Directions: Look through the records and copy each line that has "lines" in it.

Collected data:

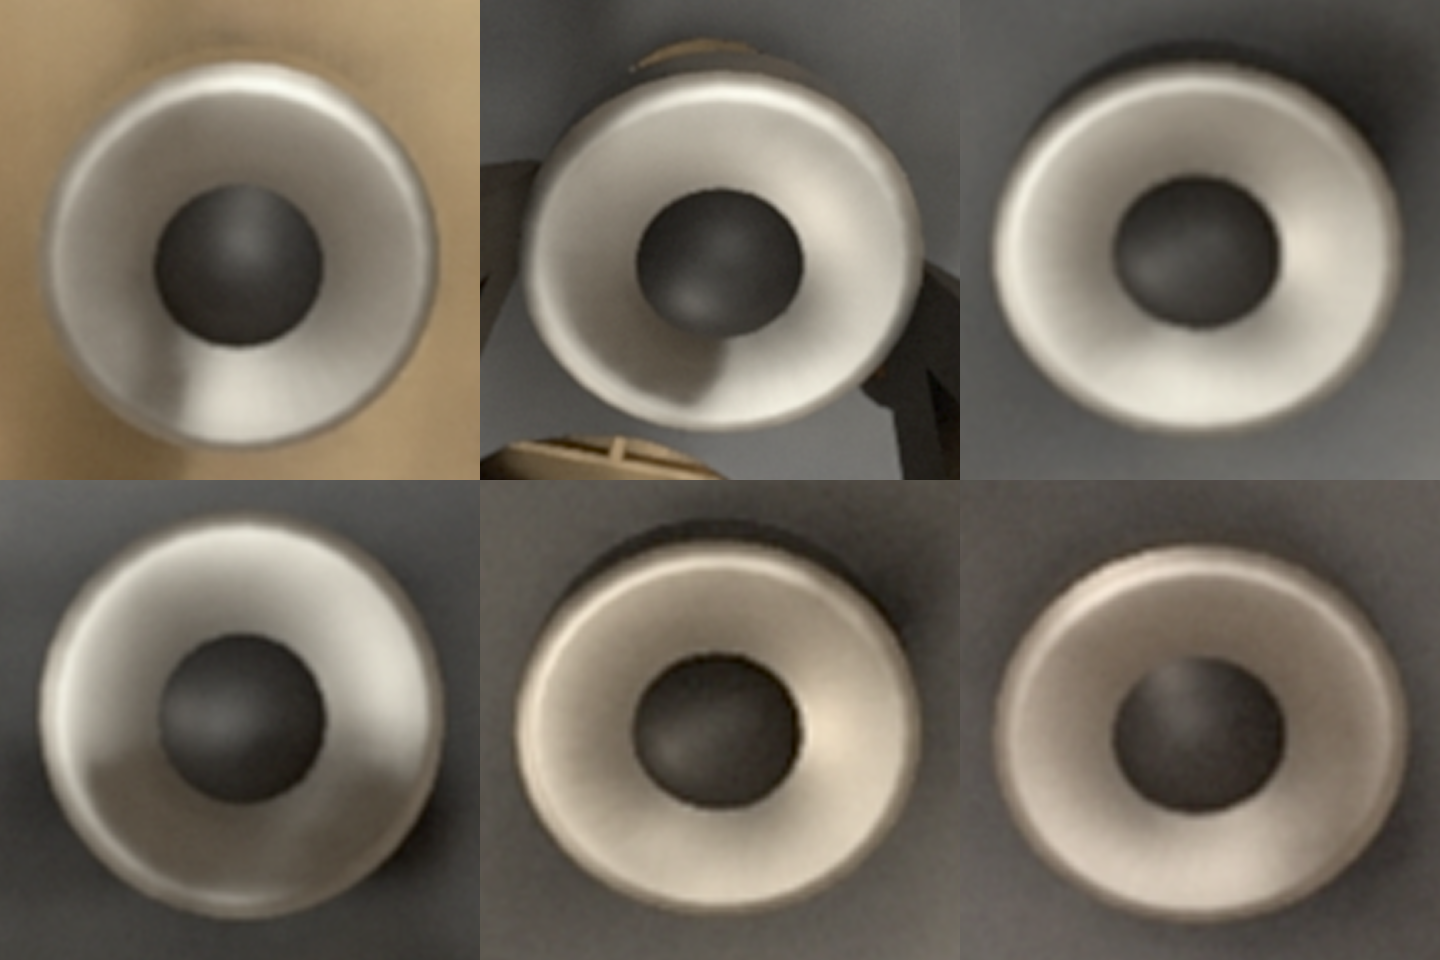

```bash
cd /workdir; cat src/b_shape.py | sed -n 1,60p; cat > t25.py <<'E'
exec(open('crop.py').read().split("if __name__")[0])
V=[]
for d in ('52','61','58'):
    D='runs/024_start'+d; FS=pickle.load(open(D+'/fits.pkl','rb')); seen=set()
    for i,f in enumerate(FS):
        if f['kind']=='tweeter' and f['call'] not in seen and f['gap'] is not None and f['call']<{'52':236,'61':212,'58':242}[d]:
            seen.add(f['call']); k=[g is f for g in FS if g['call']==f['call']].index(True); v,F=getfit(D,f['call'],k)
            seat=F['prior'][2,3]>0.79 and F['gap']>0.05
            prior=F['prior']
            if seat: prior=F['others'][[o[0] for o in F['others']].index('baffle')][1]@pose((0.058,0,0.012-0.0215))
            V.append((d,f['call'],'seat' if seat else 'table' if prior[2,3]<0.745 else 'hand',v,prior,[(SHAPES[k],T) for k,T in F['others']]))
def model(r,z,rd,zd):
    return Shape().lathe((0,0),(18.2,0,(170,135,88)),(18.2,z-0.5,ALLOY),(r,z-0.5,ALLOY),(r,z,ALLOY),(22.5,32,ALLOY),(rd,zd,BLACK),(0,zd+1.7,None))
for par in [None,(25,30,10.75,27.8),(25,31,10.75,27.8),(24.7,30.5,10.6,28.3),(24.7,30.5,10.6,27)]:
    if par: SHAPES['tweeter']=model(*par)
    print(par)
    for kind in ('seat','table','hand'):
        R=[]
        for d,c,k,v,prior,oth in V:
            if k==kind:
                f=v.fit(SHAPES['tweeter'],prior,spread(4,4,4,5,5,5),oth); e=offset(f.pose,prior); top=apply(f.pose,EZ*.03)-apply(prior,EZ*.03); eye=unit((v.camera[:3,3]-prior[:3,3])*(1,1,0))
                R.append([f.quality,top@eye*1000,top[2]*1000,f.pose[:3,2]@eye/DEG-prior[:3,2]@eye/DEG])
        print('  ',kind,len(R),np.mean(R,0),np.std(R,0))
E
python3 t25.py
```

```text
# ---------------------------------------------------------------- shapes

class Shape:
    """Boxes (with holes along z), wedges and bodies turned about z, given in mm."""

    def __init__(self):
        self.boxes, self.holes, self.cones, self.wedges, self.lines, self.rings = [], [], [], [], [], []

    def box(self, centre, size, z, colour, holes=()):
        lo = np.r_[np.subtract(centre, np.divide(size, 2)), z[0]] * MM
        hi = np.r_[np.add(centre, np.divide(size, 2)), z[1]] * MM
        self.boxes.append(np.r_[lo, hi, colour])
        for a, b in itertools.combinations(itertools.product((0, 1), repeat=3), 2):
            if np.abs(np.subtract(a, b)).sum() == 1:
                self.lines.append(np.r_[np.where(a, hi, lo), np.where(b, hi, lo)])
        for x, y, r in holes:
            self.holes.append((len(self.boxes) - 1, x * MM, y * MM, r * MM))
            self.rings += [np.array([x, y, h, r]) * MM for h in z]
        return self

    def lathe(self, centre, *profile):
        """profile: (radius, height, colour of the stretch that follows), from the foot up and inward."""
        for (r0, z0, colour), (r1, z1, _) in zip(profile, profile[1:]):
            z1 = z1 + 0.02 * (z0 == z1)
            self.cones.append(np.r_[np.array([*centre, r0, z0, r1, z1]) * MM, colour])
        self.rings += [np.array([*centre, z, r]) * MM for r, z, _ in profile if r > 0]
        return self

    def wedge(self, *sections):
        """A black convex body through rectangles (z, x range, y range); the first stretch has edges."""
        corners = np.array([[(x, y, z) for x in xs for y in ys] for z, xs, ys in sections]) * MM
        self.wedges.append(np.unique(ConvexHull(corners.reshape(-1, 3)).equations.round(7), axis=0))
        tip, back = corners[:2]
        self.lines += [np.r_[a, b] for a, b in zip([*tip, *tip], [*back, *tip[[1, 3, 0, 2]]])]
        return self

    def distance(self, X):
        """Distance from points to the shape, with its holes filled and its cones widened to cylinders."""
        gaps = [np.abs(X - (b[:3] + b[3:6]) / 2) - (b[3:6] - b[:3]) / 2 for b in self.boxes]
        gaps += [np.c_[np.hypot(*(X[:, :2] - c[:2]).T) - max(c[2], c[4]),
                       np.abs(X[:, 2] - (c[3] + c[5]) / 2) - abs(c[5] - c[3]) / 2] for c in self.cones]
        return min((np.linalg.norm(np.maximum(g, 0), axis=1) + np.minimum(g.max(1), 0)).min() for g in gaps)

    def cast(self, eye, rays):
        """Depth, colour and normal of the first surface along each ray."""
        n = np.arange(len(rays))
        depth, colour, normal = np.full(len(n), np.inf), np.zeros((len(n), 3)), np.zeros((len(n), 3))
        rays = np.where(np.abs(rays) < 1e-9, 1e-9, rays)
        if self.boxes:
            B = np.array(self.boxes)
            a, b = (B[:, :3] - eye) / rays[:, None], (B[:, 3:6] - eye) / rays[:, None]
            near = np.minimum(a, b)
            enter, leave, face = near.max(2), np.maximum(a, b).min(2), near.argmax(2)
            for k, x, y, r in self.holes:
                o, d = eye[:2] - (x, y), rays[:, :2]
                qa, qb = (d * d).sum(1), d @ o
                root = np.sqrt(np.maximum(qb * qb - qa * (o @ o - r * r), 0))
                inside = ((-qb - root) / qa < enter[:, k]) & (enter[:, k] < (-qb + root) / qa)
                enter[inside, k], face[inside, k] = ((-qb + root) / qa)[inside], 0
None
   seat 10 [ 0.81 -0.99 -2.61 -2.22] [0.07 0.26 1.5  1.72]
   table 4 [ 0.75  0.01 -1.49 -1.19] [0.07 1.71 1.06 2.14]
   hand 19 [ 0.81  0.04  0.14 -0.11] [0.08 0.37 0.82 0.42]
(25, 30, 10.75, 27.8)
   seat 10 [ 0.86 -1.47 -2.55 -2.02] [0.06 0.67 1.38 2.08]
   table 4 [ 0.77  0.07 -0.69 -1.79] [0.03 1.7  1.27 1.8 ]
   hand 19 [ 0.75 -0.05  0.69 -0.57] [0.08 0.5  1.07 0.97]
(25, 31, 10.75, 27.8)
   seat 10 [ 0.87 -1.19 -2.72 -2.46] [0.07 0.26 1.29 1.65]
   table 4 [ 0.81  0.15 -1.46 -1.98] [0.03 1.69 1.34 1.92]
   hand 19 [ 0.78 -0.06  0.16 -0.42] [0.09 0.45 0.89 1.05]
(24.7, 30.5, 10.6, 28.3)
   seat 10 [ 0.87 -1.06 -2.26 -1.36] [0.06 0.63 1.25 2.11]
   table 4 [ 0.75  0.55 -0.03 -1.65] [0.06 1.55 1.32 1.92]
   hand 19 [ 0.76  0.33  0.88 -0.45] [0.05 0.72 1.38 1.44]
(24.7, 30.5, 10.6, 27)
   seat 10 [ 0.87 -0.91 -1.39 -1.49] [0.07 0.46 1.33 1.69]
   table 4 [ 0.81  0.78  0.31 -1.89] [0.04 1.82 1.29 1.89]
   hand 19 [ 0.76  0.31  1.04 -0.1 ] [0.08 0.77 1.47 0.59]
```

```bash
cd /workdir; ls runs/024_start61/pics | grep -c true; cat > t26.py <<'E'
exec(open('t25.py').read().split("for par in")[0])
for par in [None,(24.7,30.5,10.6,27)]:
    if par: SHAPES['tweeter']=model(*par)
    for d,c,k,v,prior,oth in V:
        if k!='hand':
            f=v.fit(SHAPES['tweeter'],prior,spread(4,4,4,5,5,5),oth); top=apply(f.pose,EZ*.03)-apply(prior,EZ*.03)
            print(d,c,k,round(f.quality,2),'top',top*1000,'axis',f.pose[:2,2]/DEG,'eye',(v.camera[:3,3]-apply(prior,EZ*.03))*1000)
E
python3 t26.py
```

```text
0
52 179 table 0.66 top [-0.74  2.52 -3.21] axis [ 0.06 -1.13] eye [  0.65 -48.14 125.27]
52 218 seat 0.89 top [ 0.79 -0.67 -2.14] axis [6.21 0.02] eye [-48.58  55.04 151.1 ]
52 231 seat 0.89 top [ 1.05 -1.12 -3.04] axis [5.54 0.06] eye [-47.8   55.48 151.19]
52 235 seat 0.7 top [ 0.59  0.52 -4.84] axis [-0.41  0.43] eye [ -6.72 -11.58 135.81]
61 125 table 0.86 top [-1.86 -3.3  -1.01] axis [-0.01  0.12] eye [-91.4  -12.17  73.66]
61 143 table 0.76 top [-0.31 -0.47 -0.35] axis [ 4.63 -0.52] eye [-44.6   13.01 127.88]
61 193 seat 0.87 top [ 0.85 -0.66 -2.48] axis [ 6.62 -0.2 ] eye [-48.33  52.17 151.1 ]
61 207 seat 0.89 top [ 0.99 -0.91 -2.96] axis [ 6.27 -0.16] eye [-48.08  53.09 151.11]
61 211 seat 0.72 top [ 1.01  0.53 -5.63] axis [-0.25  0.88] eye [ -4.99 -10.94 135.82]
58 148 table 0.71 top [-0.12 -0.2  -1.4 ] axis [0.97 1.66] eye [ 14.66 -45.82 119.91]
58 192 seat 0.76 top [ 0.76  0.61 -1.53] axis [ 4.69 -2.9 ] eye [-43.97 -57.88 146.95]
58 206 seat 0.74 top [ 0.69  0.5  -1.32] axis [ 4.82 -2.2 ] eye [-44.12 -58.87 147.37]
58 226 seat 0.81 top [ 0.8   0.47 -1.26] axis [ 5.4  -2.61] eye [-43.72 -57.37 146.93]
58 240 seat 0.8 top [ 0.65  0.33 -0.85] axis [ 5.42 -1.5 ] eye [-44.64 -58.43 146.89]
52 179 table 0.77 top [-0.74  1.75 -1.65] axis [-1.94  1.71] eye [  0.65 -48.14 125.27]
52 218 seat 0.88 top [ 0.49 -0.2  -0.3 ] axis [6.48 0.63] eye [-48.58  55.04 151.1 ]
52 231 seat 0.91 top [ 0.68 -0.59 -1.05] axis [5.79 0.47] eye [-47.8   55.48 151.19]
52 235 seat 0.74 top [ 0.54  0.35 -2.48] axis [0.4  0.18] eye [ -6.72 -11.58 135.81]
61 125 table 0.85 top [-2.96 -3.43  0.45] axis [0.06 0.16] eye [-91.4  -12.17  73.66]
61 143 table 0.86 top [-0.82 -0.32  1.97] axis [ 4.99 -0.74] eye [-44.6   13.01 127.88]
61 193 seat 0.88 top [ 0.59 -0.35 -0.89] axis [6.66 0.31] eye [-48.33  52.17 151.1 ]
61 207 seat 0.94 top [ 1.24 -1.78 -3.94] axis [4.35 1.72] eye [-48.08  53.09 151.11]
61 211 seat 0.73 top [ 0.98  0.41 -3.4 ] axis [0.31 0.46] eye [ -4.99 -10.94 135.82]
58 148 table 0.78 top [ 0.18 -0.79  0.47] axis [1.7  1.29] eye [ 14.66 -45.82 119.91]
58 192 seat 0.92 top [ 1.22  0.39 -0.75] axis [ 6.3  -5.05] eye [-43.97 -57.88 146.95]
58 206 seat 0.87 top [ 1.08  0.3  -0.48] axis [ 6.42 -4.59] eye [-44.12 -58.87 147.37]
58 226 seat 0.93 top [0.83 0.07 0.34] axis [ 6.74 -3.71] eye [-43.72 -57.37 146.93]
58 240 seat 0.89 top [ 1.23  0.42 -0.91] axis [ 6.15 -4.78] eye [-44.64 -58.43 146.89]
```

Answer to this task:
        self.boxes, self.holes, self.cones, self.wedges, self.lines, self.rings = [], [], [], [], [], []
                self.lines.append(np.r_[np.where(a, hi, lo), np.where(b, hi, lo)])
        self.lines += [np.r_[a, b] for a, b in zip([*tip, *tip], [*back, *tip[[1, 3, 0, 2]]])]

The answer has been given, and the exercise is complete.